Wednesday, January 07, 2026

Troldhaugen - Edvard Grieg's Home...


 

 
 
 
 
 
 
 
 
 
 
 
 
 
 
 
 
 
 
 
 
 
 
 
 
 
 
 
 
 
 
 
 
 
 
 
 
 
  
Edvard Grieg has been one of my favorite
composers since high school & Troldhaugen is the intriguing name of his home, meaning 
"Troll Hill" 
 
We managed to avoid any trolls on our hour's bus tour out of Bergen to visit that home... discovering a lovely Nordic wood home, favoring the Victorian age in which it was built.  It is being refurbished, so unfortunately we were not able to view its interior.
 
 
Romantic trellising at the side door at first suggested to me there might once have been a porte-cochier entrance... but the old photos show the family & guests enjoying the sun there instead. This was a summer home, no doubt, to one who worked winters in concert halls.
 
 
 

I'm trusting that other visitors in later times might be able to see its simple grace better restored...
 
But, his studio is indeed well painted, red! 
 
  
... the most interesting part of the home was his studio, to which one walks down a fair slope, some parts of which offered split-rail hand holds.
  
 The disappointing part was that its windows hadn't been cleaned in far too long, rendering a dreary light on his piano & the view through that light out the further window from which he took inspiration. 
 
 
 
 
 

 
I trust the house renovation will soon continue down the slope! If only a window washer!
 
The far more more polished piece of the tour's program was a concert in the truly effective Troldsale... the concert venue built into the hill along which we'd walked down to the studio where the music we were going to hear was composed. The stage was backed by a wall of glass open to the view.
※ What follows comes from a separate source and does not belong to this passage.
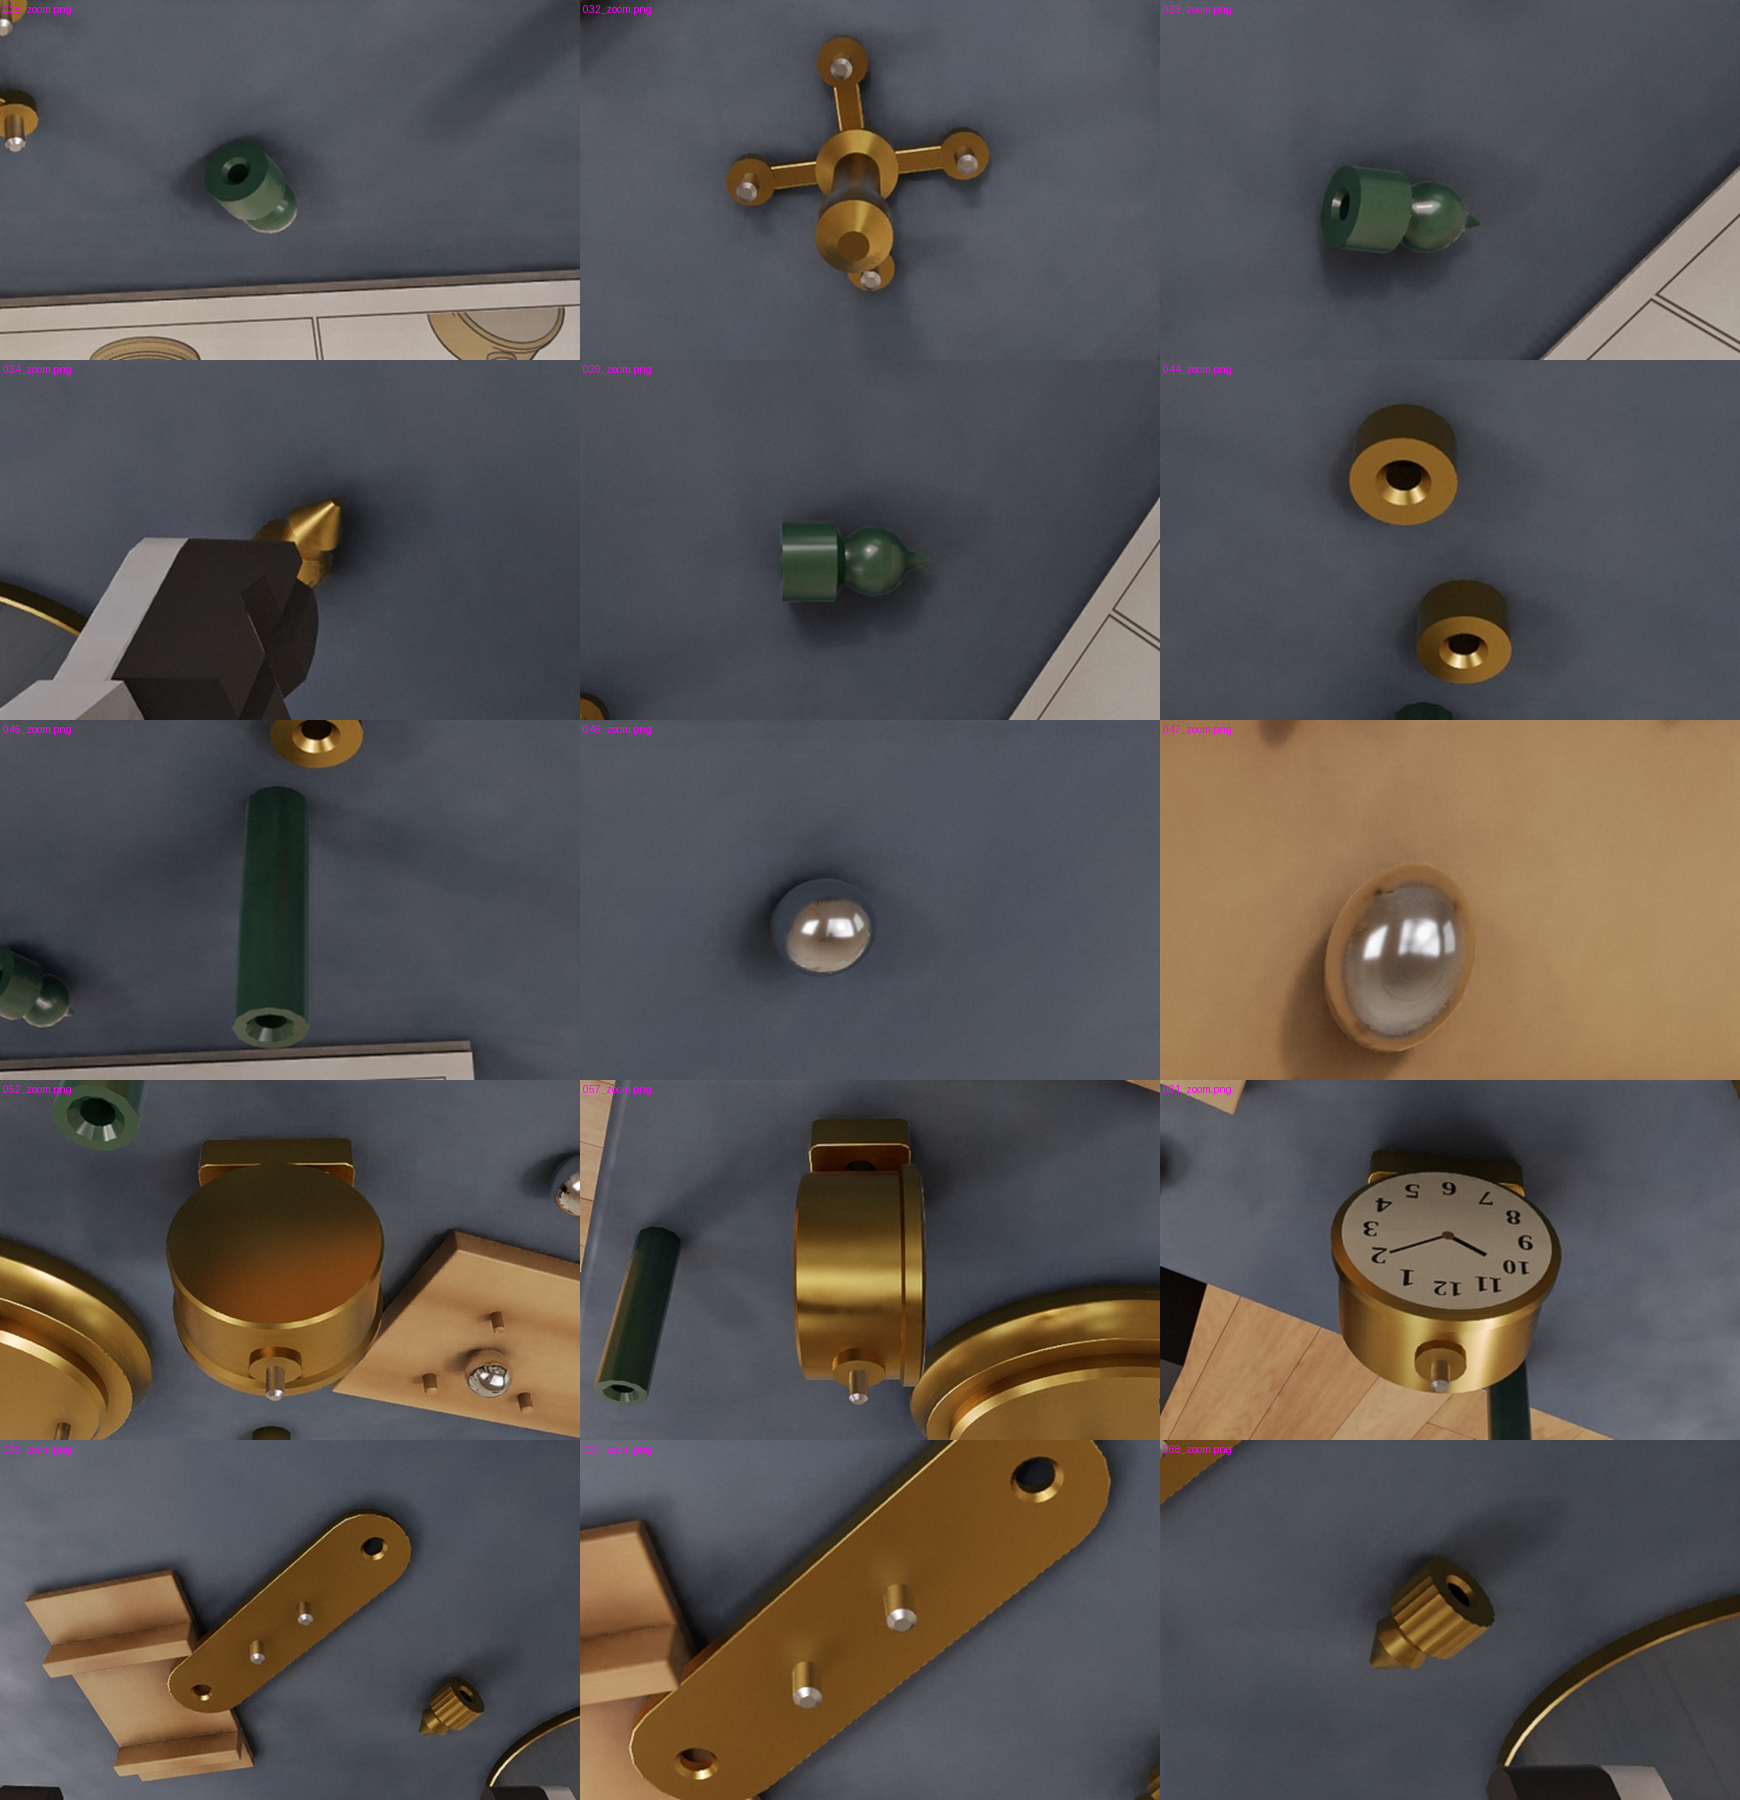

A grand piano waited. The pianist  appeared from the steps below to play. The Peer Gynt Suite at home in the Hall of the Mountain King!  
 
 



 
 
 

We lingered, admiring the venue's ambience before emerging from such a brilliantly spacial underground experience, into a yet more brilliantly sunny day. Ordering lattes at the cafe we sat to enjoy the sun, while realizing that the performer had done the same, so we chatted, to learn that he too was only there for the  first time that day, so he accepted our invitation to join while we explored to find the vault where the couple rested... another small walk along the rocky shoreline of the lake, finding the simple slab closing, with little marking its reason for sheltering so much significance so insignificantly in that cliff... a profound closure to the day. 
This drawing of Madame Grieg, which I found in the museum, is so happily impish that I want to suppose she was a ready anodyne to any negative troll energy in their life!